Too often we need a piece of information when we are least able to access it—during a medical emergency, at a doctor’s appointment, when meeting with a lawyer, or during a hospital admission. So, it makes sense to get organized ahead of time by pulling the information you may need into a convenient inventory.
Here are ten information types you will most likely want to access easily:
Personal information—Full legal name, address, Social Security number, Medicare and/or Medicaid number, veteran’s or armed services I.D., and any other significant personal identification information.
Family and friends—The names, addresses, contact phone numbers and email addresses of your children, as well as other close relatives or friends who should be notified in case of an emergency.
Household support—The names and contact information of providers if you receive services in your home, from housecleaning to in-home care.
Healthcare providers—The names and contact information of your primary care physician, other physician specialists, pharmacy, and other care providers.
Insurance information—Company names, policy numbers and phone numbers of all your insurance providers: health, life, homeowners or renters, automobile, long-term care, etc.
Legal and financial – Names and contact information of your lawyer, accountant, broker, financial advisor, etc., as well as the institution names and account numbers of your bank and investment accounts, safe deposit box, etc.—but keep any passwords, passkeys, or other information regarding how to access these accounts in a separate, secure place and not with this inventory.
Estate planning documents—The location of your will and other related documents, such as an advance directive and healthcare appointments.

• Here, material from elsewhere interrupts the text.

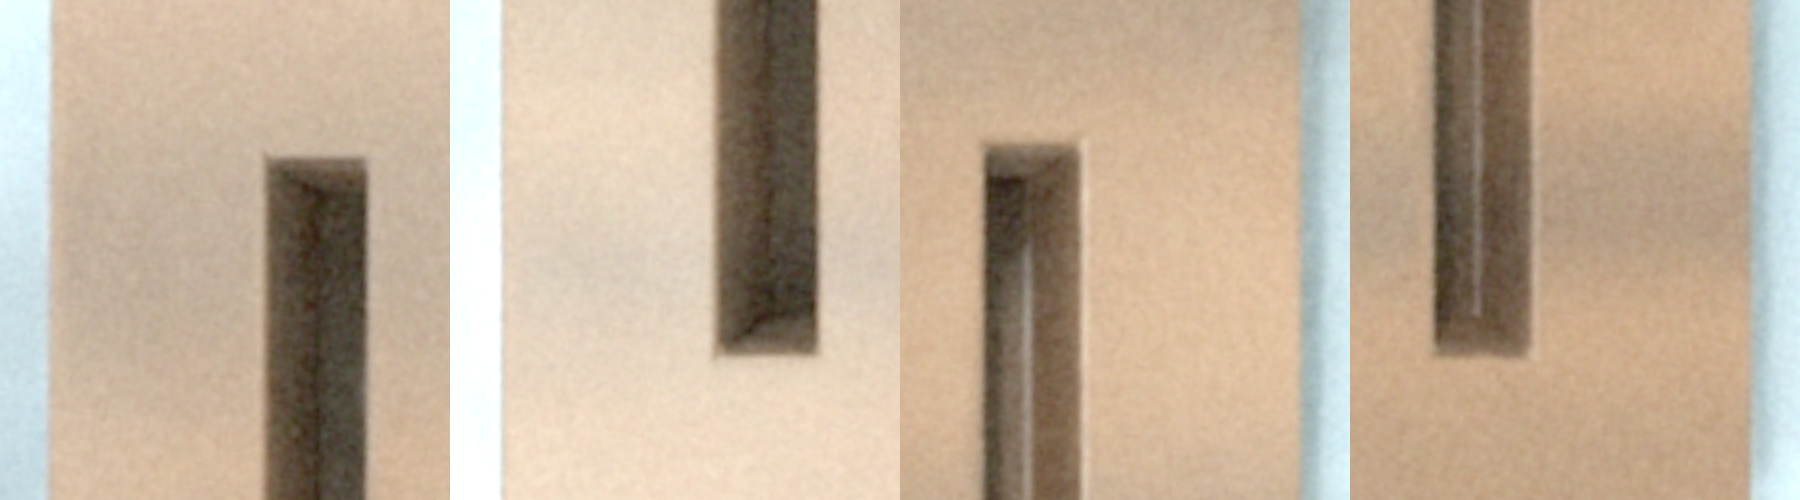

Include the names and contact information of anyone whom you have appointed to act for you if the need arises.
Financial records—The location of prior years’ tax returns, along with the whereabouts of information that will be needed in completing your return for the current year.
Real estate and personal property information—An itemized listing of the assets you own, or information on where and through whom that information can be accessed.
Keeping your confidential data secure
You can store this information in the traditional way, with paper documents. Place important papers in a safe deposit box or other secure place. You may choose to provide certain information on a “need to have” basis. For example, the person you name as executor under your will and your lawyer should both know the whereabouts of your will and other key personal information. Other people should know where they can access pertinent information when they need to. Limit what you carry around with you—you’ll normally want to leave your Social Security card and credit cards you don’t regularly use at home.
Storing your data online
Today, more people keep their personal information accessible by computer. This can be very convenient—but it can also put our data within reach of people who might want to steal our information, violate our privacy and possibly steal our money. The Federal Trade Commission (FTC) reminds us of several security steps to take:
Know who you’re giving your information to. Scammers may approach you pretending to be the IRS, a company you have an account with, your bank, or a family member. Unless you are absolutely sure the person is who they say they are, don’t click on links in an email. The FTC suggests that you instead search for the company name and directly contact them there.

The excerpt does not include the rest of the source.